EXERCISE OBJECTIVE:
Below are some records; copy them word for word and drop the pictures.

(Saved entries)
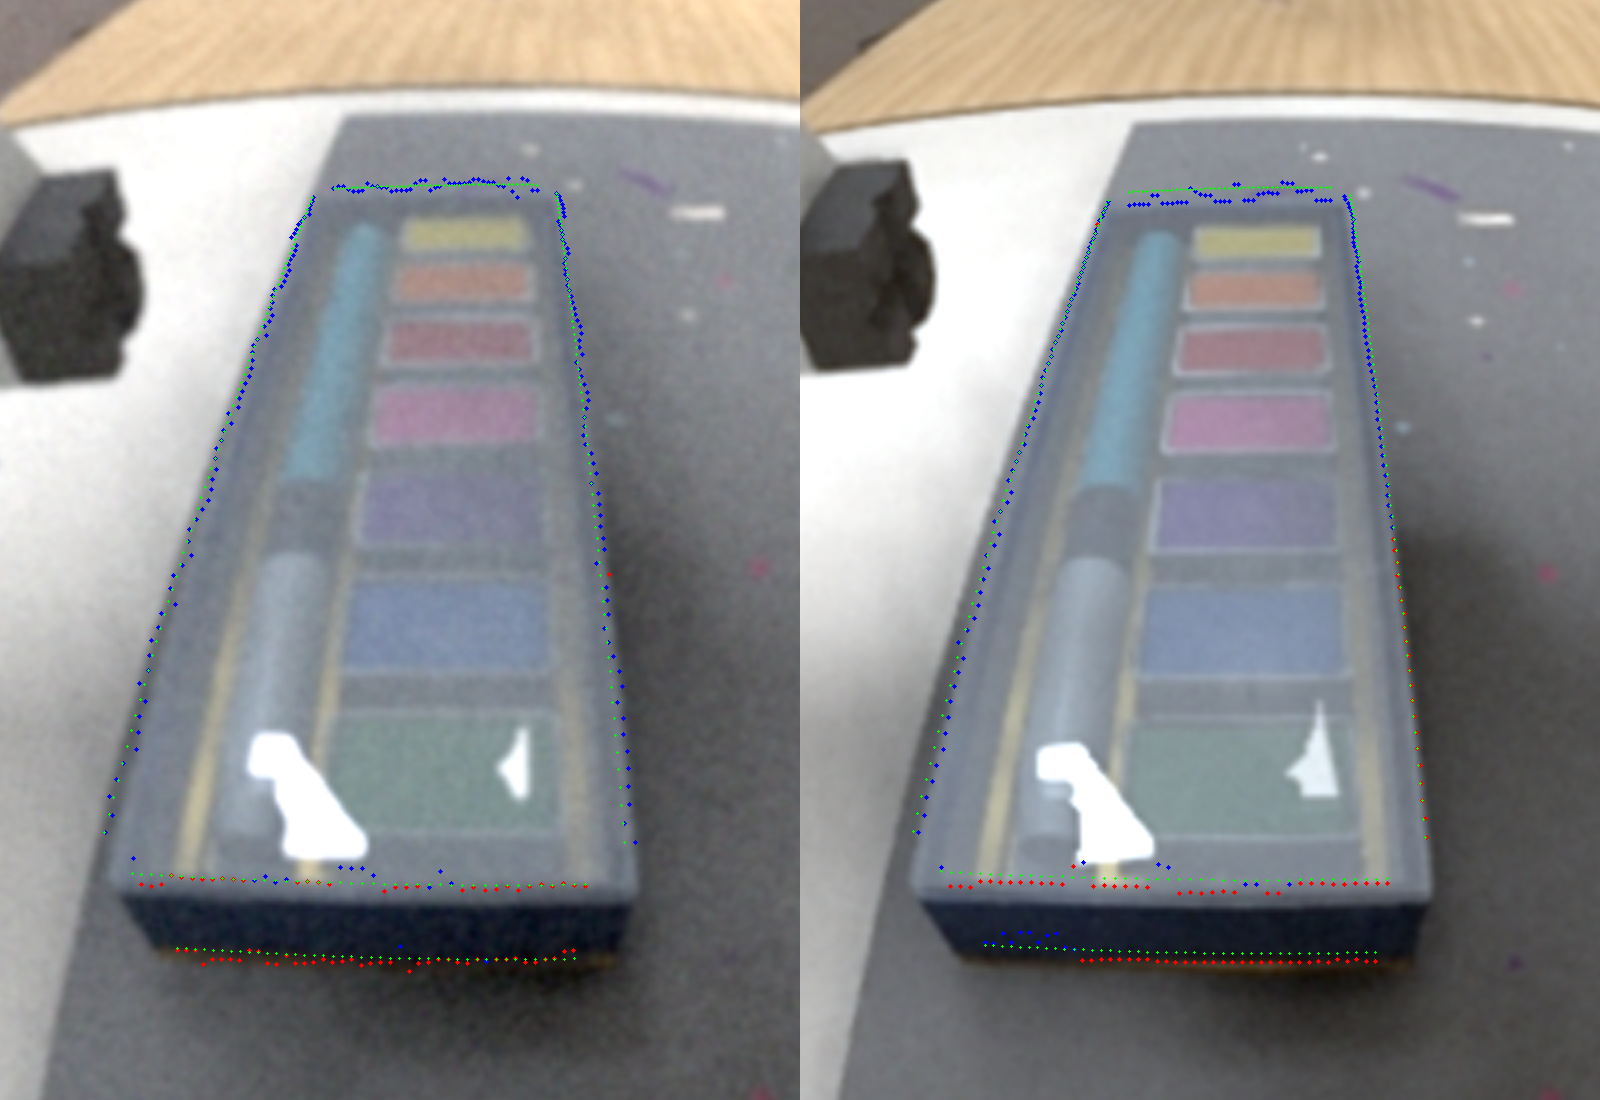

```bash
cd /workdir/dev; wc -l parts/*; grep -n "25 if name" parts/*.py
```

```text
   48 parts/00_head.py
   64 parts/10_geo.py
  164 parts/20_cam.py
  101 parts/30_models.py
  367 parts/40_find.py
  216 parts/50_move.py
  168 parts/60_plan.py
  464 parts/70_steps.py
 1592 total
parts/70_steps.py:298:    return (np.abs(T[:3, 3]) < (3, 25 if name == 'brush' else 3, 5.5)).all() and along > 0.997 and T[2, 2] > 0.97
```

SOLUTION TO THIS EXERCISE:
```bash
cd /workdir/dev; wc -l parts/*; grep -n "25 if name" parts/*.py
```

```text
   48 parts/00_head.py
   64 parts/10_geo.py
  164 parts/20_cam.py
  101 parts/30_models.py
  367 parts/40_find.py
  216 parts/50_move.py
  168 parts/60_plan.py
  464 parts/70_steps.py
 1592 total
parts/70_steps.py:298:    return (np.abs(T[:3, 3]) < (3, 25 if name == 'brush' else 3, 5.5)).all() and along > 0.997 and T[2, 2] > 0.97
```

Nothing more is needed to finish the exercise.